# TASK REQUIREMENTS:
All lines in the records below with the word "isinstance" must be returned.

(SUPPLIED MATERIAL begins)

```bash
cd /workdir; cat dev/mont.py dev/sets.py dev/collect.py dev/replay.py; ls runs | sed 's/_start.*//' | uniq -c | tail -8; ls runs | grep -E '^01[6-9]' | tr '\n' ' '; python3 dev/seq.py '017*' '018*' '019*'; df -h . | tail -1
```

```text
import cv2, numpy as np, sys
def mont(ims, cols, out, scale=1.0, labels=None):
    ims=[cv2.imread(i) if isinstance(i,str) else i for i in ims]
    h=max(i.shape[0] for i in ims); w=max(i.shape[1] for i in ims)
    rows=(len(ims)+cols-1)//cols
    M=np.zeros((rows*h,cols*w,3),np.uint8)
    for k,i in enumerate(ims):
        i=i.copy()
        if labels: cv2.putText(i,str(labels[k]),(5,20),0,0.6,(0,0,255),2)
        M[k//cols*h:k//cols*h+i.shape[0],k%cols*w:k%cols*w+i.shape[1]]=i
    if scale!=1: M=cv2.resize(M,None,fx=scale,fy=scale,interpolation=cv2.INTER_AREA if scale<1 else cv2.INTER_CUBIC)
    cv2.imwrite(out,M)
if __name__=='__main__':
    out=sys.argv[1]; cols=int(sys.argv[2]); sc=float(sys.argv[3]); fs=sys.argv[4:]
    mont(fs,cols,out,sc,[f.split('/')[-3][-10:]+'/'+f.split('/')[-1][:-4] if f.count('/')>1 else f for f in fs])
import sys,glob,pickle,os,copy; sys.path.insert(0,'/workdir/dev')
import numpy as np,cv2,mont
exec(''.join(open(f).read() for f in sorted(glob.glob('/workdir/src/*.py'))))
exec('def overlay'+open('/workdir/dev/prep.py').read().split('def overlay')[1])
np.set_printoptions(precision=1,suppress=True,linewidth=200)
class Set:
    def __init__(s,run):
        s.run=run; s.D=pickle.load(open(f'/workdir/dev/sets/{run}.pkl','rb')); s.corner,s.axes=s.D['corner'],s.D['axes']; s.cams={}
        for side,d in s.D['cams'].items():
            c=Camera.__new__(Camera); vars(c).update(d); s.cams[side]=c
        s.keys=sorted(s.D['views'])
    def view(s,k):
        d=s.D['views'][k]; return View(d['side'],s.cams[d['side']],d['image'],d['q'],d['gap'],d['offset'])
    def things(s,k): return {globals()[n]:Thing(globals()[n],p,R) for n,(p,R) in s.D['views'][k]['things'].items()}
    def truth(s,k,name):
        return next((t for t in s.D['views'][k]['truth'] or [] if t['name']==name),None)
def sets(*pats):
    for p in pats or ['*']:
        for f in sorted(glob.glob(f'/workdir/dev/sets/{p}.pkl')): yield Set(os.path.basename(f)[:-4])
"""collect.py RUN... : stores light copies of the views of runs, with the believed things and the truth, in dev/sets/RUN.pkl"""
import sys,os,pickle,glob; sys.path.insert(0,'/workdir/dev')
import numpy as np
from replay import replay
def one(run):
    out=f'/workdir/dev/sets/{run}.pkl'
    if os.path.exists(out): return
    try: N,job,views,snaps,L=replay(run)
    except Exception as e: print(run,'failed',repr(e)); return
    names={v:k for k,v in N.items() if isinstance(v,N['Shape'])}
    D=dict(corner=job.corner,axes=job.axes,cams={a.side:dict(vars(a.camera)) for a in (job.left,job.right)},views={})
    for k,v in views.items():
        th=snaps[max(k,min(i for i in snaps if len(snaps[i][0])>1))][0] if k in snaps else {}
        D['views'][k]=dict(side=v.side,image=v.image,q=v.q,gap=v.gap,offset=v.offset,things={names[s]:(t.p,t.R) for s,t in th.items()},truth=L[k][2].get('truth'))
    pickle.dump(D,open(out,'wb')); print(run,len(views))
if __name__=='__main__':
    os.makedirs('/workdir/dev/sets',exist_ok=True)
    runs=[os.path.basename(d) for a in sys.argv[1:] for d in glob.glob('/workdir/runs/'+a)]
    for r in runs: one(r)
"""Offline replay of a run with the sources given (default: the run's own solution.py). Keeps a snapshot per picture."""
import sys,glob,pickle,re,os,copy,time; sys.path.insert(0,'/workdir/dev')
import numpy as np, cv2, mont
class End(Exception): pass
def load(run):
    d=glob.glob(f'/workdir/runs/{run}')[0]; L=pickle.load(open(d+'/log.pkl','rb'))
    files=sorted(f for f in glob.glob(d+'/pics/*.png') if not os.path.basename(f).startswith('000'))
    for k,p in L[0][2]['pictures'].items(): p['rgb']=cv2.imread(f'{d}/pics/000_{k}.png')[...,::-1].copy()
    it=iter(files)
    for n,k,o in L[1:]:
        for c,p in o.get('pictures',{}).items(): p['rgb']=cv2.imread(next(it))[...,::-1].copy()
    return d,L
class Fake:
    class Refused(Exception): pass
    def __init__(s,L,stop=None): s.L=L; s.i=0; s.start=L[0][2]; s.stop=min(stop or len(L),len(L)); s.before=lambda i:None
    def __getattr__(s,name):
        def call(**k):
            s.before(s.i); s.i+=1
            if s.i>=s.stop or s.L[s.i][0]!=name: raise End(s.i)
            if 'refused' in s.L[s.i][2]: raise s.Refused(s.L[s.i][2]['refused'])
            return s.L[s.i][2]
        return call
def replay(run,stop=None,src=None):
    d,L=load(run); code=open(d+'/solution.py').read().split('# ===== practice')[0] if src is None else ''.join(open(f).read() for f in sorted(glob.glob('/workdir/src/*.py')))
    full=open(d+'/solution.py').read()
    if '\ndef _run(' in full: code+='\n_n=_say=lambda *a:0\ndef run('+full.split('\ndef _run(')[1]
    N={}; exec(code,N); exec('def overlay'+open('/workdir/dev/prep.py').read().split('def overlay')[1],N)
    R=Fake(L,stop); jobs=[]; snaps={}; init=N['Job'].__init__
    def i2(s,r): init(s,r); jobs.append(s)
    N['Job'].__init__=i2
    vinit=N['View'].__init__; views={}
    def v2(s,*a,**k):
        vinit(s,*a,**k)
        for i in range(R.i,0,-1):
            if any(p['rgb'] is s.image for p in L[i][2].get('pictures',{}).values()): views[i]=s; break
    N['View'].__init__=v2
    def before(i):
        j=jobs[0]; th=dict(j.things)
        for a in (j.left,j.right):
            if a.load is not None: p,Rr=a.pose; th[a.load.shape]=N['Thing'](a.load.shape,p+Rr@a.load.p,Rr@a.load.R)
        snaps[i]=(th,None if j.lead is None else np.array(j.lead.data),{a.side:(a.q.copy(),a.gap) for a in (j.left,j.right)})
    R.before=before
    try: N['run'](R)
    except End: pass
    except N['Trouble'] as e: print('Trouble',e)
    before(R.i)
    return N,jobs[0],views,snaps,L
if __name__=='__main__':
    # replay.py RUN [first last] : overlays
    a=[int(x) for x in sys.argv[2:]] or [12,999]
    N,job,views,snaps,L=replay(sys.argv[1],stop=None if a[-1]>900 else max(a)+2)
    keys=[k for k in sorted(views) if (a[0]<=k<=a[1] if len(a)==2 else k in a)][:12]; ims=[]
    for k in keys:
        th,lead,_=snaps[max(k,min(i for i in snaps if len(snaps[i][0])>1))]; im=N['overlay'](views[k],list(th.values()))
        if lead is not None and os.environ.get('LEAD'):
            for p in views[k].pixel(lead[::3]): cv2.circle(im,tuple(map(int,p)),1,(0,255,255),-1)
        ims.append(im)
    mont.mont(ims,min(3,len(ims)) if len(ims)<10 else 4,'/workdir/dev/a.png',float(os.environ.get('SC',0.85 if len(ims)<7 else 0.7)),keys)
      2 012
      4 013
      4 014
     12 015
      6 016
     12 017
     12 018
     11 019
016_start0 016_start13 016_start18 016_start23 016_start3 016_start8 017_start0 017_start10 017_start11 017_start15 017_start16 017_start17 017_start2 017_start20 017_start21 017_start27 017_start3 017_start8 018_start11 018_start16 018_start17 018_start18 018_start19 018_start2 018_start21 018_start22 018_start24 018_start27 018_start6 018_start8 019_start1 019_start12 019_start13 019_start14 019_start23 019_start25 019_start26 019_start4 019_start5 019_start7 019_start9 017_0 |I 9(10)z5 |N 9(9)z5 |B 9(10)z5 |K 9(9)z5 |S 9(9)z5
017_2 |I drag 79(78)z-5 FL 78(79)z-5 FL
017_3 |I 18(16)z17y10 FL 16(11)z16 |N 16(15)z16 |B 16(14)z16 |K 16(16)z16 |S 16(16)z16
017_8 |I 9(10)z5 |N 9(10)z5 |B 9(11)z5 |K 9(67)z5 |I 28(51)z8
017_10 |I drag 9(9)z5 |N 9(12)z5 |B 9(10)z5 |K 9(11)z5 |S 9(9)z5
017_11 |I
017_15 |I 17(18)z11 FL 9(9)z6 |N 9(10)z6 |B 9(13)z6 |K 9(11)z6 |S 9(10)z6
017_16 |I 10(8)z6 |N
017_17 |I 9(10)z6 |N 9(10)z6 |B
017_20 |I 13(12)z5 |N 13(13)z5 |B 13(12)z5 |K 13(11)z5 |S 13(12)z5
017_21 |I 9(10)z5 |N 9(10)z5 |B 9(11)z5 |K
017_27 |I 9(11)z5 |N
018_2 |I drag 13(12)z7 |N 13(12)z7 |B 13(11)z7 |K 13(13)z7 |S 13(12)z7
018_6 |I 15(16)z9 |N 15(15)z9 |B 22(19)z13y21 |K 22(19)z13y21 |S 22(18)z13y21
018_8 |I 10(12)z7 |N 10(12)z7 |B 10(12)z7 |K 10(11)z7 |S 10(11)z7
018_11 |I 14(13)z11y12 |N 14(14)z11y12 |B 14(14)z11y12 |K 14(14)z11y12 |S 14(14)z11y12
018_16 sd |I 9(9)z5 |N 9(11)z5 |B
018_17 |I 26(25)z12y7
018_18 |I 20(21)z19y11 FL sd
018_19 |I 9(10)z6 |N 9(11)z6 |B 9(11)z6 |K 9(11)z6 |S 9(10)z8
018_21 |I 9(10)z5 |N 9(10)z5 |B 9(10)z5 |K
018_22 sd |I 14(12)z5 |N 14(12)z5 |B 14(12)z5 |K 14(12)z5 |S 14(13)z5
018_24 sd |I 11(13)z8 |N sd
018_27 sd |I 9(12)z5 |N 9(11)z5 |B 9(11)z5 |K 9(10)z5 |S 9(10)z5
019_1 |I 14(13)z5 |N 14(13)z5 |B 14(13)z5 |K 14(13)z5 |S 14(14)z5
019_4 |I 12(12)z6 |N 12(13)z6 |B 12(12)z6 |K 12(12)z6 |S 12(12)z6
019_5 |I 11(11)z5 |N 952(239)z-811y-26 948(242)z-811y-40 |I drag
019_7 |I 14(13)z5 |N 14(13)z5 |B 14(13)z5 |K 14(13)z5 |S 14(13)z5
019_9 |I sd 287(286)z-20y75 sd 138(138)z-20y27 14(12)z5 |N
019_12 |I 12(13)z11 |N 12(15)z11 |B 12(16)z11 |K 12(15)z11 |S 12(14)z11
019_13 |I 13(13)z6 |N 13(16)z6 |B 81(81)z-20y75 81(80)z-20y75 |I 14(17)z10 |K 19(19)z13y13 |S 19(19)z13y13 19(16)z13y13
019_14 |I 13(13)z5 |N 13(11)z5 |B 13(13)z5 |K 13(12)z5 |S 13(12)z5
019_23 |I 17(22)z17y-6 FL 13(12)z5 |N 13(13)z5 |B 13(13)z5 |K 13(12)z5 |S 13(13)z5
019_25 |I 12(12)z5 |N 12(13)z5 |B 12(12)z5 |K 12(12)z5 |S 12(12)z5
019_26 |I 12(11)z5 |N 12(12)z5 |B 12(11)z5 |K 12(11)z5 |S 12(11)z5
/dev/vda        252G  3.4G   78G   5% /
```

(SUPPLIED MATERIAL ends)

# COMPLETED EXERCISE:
    ims=[cv2.imread(i) if isinstance(i,str) else i for i in ims]
    names={v:k for k,v in N.items() if isinstance(v,N['Shape'])}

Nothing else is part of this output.